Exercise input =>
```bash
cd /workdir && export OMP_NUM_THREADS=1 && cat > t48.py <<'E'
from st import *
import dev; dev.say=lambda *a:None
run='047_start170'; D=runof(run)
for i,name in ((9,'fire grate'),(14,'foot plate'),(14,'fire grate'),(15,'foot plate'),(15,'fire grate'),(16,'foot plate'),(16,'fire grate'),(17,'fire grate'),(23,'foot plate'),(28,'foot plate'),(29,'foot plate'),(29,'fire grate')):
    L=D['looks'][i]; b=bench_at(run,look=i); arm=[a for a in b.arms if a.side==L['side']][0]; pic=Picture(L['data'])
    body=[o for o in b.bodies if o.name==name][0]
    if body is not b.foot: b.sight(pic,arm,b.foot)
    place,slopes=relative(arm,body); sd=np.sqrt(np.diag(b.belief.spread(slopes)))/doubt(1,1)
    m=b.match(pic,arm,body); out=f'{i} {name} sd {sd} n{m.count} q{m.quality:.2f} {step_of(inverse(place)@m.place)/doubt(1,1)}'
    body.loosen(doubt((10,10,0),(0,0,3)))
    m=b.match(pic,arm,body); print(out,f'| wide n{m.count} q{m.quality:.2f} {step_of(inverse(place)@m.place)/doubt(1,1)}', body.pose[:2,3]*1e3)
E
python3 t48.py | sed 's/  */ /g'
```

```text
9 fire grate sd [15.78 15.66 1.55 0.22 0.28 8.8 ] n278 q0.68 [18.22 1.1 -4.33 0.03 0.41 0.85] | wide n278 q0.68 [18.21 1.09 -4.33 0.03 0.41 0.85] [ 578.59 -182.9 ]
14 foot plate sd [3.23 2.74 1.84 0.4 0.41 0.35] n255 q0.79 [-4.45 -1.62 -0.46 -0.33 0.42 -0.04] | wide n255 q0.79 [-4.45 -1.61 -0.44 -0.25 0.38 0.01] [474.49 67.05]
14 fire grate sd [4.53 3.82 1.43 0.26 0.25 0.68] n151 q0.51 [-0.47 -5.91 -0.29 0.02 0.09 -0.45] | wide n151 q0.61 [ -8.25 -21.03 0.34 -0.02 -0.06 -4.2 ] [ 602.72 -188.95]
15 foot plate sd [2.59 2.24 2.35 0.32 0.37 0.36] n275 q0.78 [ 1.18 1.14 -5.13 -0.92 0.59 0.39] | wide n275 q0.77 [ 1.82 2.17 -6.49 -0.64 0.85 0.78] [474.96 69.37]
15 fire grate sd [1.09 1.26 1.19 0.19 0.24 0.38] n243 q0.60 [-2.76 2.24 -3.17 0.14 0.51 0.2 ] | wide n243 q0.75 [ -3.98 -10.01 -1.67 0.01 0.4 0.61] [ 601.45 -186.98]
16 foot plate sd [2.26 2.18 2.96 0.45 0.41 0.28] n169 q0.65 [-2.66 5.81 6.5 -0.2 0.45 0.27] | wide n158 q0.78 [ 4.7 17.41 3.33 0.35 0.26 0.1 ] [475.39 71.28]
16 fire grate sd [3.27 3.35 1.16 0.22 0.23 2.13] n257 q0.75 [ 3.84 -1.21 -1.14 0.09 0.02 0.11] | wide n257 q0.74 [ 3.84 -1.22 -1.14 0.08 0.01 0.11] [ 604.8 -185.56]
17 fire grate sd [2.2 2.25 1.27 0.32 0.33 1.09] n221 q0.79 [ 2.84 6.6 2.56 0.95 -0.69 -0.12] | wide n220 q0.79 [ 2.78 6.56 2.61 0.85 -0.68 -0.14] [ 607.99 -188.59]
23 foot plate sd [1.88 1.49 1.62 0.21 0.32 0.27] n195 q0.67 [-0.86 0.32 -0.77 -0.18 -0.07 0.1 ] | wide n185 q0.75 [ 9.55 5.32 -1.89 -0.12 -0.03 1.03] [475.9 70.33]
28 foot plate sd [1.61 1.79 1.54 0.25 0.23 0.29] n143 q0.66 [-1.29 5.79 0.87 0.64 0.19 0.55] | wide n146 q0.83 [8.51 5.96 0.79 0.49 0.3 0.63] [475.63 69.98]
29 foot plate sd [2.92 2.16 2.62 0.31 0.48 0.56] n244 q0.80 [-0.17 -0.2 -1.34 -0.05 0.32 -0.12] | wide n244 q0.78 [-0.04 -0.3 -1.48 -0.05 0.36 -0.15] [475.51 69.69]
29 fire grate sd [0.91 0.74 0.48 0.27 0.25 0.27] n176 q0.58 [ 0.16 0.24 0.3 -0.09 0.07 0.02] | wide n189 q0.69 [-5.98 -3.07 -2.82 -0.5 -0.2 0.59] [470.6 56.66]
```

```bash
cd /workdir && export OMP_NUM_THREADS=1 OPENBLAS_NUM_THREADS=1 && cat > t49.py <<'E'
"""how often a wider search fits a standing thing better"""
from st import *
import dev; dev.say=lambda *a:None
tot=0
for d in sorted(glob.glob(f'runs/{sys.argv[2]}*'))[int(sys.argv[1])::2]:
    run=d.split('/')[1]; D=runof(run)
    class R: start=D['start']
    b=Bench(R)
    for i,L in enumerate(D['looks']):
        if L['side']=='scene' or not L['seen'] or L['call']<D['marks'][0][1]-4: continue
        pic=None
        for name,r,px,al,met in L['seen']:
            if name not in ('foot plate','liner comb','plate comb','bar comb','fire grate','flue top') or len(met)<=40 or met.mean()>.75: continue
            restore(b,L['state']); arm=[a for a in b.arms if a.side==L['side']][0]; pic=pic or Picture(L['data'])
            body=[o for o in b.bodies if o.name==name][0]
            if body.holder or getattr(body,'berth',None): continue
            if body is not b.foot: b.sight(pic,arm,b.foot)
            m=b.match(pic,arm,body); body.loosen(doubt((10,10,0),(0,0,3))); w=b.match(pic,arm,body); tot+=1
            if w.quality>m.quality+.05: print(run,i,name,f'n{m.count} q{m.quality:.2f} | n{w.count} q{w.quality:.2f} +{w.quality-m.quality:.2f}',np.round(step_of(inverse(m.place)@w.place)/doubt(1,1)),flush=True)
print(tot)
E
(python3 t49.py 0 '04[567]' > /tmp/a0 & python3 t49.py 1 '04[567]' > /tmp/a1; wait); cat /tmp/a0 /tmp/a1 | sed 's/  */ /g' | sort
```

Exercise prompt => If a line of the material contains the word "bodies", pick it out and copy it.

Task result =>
    body=[o for o in b.bodies if o.name==name][0]
            body=[o for o in b.bodies if o.name==name][0]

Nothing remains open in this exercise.